Кабул – Кавказ - страница 10



Моисей-Пустынник ехал, ехал, слушал, вглядывался в этих людей и думал, мял катыш думы о том, откуда берется мировое зло. Вот они, те, кого он резал и душил многие годы, те, кто бомбил, вколачивал в сухую бесслезную землю, разметывал на клочки его товарищей, его родных, его жилище. Что, разве в них зло? Нет. В каждом из них нет зла, каждый из них – песчинка, только песчинка, вовсе не желающая бури. И лишь ветер, собрав песчинки вместе и устремив дыханием силы, делает их колючими и опасными. Зло не в них, зло – в силах, которые выше человека и которые, борясь меж собой, черпают в человеческом песке быстрый, сыпучий и податливый материал, перемешивают его вихрями и, благодаря возникшим противотокам, овеществляют свою мощь. Воюют нами. Война – это не борьба добра со злом. Война – это проявление существа зла. А существо зла – разделять. И сталкивать. Где есть разделение, там проникло зло, там возник ветер. Но что разделяет? Золото, кровь и вера. Каждая алхимия несет ветер. Каждая. Но только вера может поглотить остальное, объединить в себе все. Унять войну в песке человеческом. Лишь война за веру изживет войну до конца, объединит небеса с землей и исключит причину возникновения зла, вырвет корень разделения. Только прогорев до конца, гаснут на века угли. Без злобы на песок человечества он, Керим-Пустынник, подчиняется стихии войны за веру. Ей он отдает себя, отказываясь от голоса крови. Отдает, чтобы прогореть до конца. Если нет иного способа восстановить единство.

В Улан-Холе Моисею-Пустыннику не повезло с попуткой. Остановилась «Волга» с парнями.

– Садись, папаша. За баксы мы тебя хоть до Москвы укатаем. Ну, залезай, чего мудруешь?

– Нет, езжайте, добрые люди. Много нас для одной машины. Мне, старому, свежий воздух надобен.

Не понравились Пустыннику глаза. Настороженные, темные, сколько света в них ни упади, все погасят, ни искры не увидать.
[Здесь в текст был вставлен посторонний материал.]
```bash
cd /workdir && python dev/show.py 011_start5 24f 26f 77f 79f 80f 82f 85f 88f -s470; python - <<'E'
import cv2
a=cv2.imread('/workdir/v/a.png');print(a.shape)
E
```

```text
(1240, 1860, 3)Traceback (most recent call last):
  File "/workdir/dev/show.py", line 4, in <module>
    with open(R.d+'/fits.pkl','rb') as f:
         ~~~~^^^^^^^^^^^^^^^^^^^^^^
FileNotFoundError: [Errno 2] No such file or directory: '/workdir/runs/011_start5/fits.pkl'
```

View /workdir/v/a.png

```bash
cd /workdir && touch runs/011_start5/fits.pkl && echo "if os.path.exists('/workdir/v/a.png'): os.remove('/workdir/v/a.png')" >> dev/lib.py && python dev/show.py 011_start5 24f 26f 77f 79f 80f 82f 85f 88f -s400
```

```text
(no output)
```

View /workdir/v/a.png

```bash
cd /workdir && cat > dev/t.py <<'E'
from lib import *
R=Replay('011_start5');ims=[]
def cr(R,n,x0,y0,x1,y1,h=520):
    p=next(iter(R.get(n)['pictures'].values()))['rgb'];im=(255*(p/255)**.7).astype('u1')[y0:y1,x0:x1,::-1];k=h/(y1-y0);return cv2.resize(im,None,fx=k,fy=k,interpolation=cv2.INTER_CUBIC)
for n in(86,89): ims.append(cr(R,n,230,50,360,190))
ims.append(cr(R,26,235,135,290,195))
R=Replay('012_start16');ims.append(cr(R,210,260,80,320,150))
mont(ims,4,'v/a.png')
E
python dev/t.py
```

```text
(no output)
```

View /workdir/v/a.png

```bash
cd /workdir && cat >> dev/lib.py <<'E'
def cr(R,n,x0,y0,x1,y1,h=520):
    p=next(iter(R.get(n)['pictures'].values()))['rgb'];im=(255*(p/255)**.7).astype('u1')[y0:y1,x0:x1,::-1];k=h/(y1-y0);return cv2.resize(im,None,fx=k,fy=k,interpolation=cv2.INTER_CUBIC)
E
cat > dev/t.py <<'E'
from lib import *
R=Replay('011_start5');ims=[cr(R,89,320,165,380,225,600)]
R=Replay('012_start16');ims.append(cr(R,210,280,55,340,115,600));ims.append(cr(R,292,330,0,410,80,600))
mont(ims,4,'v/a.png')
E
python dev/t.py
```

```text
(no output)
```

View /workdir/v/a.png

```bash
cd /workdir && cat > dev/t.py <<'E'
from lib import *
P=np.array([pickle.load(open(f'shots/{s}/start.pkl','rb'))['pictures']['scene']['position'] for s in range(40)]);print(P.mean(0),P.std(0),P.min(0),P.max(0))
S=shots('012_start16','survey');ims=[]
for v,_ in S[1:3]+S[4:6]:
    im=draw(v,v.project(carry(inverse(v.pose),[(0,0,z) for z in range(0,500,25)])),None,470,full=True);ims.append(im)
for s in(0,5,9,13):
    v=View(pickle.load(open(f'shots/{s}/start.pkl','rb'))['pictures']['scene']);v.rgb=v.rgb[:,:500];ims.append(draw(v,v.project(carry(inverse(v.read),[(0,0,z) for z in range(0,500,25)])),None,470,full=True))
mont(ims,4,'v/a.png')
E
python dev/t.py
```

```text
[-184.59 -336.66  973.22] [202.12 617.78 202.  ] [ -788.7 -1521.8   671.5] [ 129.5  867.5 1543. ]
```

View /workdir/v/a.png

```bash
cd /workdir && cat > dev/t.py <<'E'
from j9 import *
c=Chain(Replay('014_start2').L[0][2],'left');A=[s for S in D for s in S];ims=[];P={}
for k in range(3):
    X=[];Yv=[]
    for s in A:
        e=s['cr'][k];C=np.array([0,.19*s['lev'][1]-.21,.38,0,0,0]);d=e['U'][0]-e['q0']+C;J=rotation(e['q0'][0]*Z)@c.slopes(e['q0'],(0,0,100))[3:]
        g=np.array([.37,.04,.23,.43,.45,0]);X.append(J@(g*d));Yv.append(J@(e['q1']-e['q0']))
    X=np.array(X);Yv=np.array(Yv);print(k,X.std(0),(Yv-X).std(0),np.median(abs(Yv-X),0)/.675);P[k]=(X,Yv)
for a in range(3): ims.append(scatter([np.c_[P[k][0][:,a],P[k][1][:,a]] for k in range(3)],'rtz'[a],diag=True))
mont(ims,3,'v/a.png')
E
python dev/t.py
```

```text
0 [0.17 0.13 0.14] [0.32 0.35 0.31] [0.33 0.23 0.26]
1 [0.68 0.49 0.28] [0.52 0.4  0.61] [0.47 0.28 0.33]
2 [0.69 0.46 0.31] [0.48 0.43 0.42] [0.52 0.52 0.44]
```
– Воздух свежий? А мы с ветерком долетим, окошко тебе откроем. Нет? Привередливый ты какой, дедушка! А за стоянку платить так на так придется. У нас время дорогое, остановка наша денег стоит, понял?

Говоривший, тот, что сидел за рулем, остался в машине, а двое его приятелей неспешно вылезли наружу. Как червяки из земли выползли. Пустынник пошел от машины, не поворачиваясь. Может, не будут наседать на старика… Нет, куда там. За спиной к нему приближалось чужое дыхание.

– Эй, дед, ты лучше стой, а то вместе с кубышкой сердце выпадет. Клапан отскочит. Ты не дуркуй, – наперебой кричали злые веселые голоса, перемежая призывы прочими емкими словами.

Пустынник понял свою ошибку. Он развернулся и двинулся наискосок, стараясь обойти преследователей и приблизиться по мере возможностей к машине.

– Сяду, сяду, – приговаривал он, широко отмахивая метры поджарыми ногами.

Маневр позволил ему дотянуть почти до самой машины, когда парни догнали его. Один из них, узкоглазый, с расплющенным носом, протянул к нему руку, но Пустынник привычным, неприметным стороннему глазу движением приспустил на боку обернутую вокруг пояса бечевку с тяжелой гайкой на привязи и дернул ее резким движением бедра. Бечевка раскрутилась от бедра, и гайка, серой тенью скользнув в колышущемся от зноя воздухе, захлестнула голову безносого, чмокнула его в затылок. Издав короткий удивленный вздох, тот упал на колени, а там и рухнул, сложился набок. Из его ноздрей запузырилась кровь. Керим рванул бечеву к себе, поймал гайку ладонью и так же резко вновь выкинул ее вперед, на всю длину. Металл вошел в острый кадык второго, смял его, как картонку. Парень не упал, а опрокинулся спиной на белый капот, затем сполз под грязное узорчатое колесо. Все это произошло мгновенно, так что второе тело чуть не опередило в падении первое. Водитель даже не успел понять, что же произошло с дружками-баловниками, а Пустынник уже отворил переднюю дверь.